George, I was responding to this statement of Joshua:

Joshua’s statement was not limited to Christian biologists – it was about biologists generically. He meant that Behe could not hope to convince biologists of intervention, but might be able to convince them of front-loading. And my answer is that Behe is savvy enough to know that biologists (taken as a group, with individual exceptions) are not going to accept either intervention or front-loading.

And that’s true of Christian biologists as well as secular ones. The vast majority of TE/EC folks at BioLogos and in the ASA reject front-loading or are uninterested in the idea. Only Denis Lamoureux shows sympathy with it (and maybe, over in Britain, Conway Morris). It isn’t a popular notion among American Christian biologists at all, and Behe will never sell ID to them by promoting front-loading rather than intervention – even if he did try to promote front-loading.

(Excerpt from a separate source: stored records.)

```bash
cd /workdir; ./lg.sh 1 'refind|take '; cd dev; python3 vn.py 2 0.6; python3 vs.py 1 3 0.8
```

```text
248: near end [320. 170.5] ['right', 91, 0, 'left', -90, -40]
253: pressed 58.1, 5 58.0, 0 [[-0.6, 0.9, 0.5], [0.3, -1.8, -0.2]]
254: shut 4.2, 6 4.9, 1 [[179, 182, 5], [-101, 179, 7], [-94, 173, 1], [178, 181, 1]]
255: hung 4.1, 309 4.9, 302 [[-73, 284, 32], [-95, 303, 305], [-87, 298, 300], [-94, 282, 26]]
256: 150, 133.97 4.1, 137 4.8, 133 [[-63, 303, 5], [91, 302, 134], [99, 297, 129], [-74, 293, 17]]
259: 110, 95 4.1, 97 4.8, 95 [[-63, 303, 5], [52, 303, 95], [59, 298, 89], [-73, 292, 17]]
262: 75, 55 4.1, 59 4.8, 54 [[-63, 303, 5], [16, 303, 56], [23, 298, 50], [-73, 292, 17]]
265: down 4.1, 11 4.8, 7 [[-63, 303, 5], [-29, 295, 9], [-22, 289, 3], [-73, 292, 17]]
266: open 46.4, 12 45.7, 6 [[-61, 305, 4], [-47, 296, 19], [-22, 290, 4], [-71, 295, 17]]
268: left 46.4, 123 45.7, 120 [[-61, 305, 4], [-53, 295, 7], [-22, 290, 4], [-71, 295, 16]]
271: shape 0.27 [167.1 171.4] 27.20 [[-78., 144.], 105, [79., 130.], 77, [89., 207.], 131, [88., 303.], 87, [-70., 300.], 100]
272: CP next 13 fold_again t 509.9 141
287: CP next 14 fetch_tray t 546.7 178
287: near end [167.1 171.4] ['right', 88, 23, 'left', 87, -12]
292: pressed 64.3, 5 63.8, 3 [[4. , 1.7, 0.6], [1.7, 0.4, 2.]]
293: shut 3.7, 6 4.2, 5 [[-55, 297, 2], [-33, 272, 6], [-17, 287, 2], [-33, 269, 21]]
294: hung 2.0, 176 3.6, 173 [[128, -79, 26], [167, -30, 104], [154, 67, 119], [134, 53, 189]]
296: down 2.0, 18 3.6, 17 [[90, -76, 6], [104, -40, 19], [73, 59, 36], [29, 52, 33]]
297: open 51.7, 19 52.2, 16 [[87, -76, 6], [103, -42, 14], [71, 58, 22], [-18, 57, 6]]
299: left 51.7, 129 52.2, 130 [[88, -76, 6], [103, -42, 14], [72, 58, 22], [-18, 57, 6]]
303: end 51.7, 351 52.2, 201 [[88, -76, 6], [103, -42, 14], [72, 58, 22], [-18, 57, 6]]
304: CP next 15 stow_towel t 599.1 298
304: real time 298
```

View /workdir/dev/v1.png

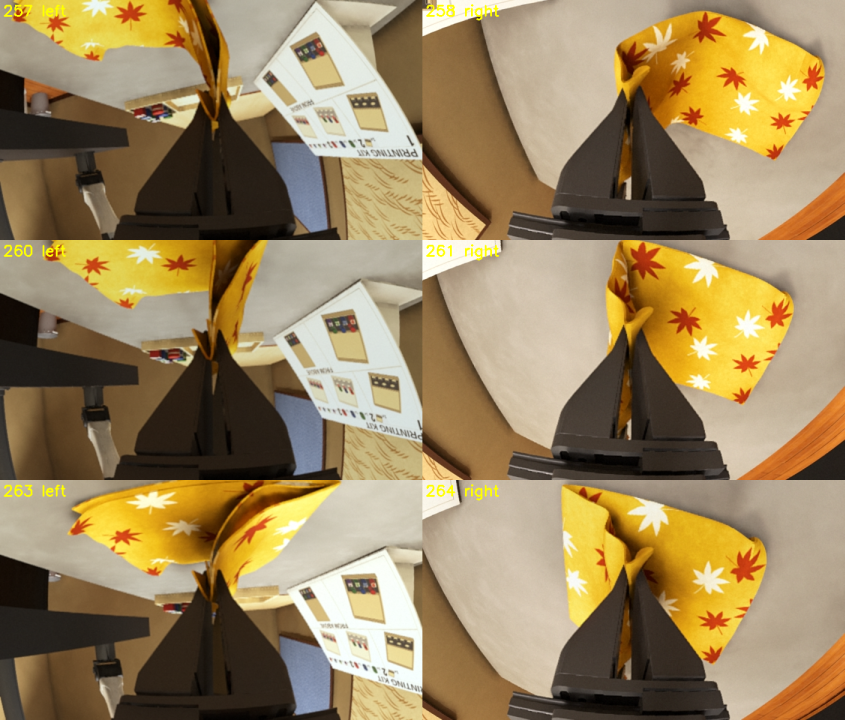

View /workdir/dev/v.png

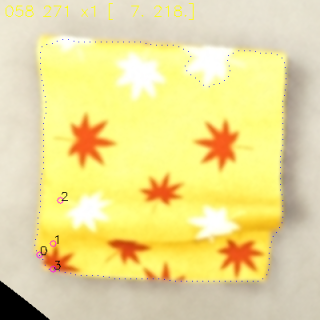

Joshua, I understand that you did not mean it as an attack on Behe. My point was that Behe would be very clued-out about biological opinion if he thought that front-loaded evolution would be a big-selling idea. It might be less repulsive to biologists than miraculous intervention, but it still implies a designer of the evolutionary process who pre-plans evolutionary outcomes, and such pre-planning most biologists will reject, and Behe knows that they will reject it. So it’s not much of a “strategy” for him to switch from pitching something that repels 99% of biologists to something that repels only 90% of them. So if he did tell you privately that this was his motive in floating ideas of front-loading, I don’t think he was thinking very realistically when he said that.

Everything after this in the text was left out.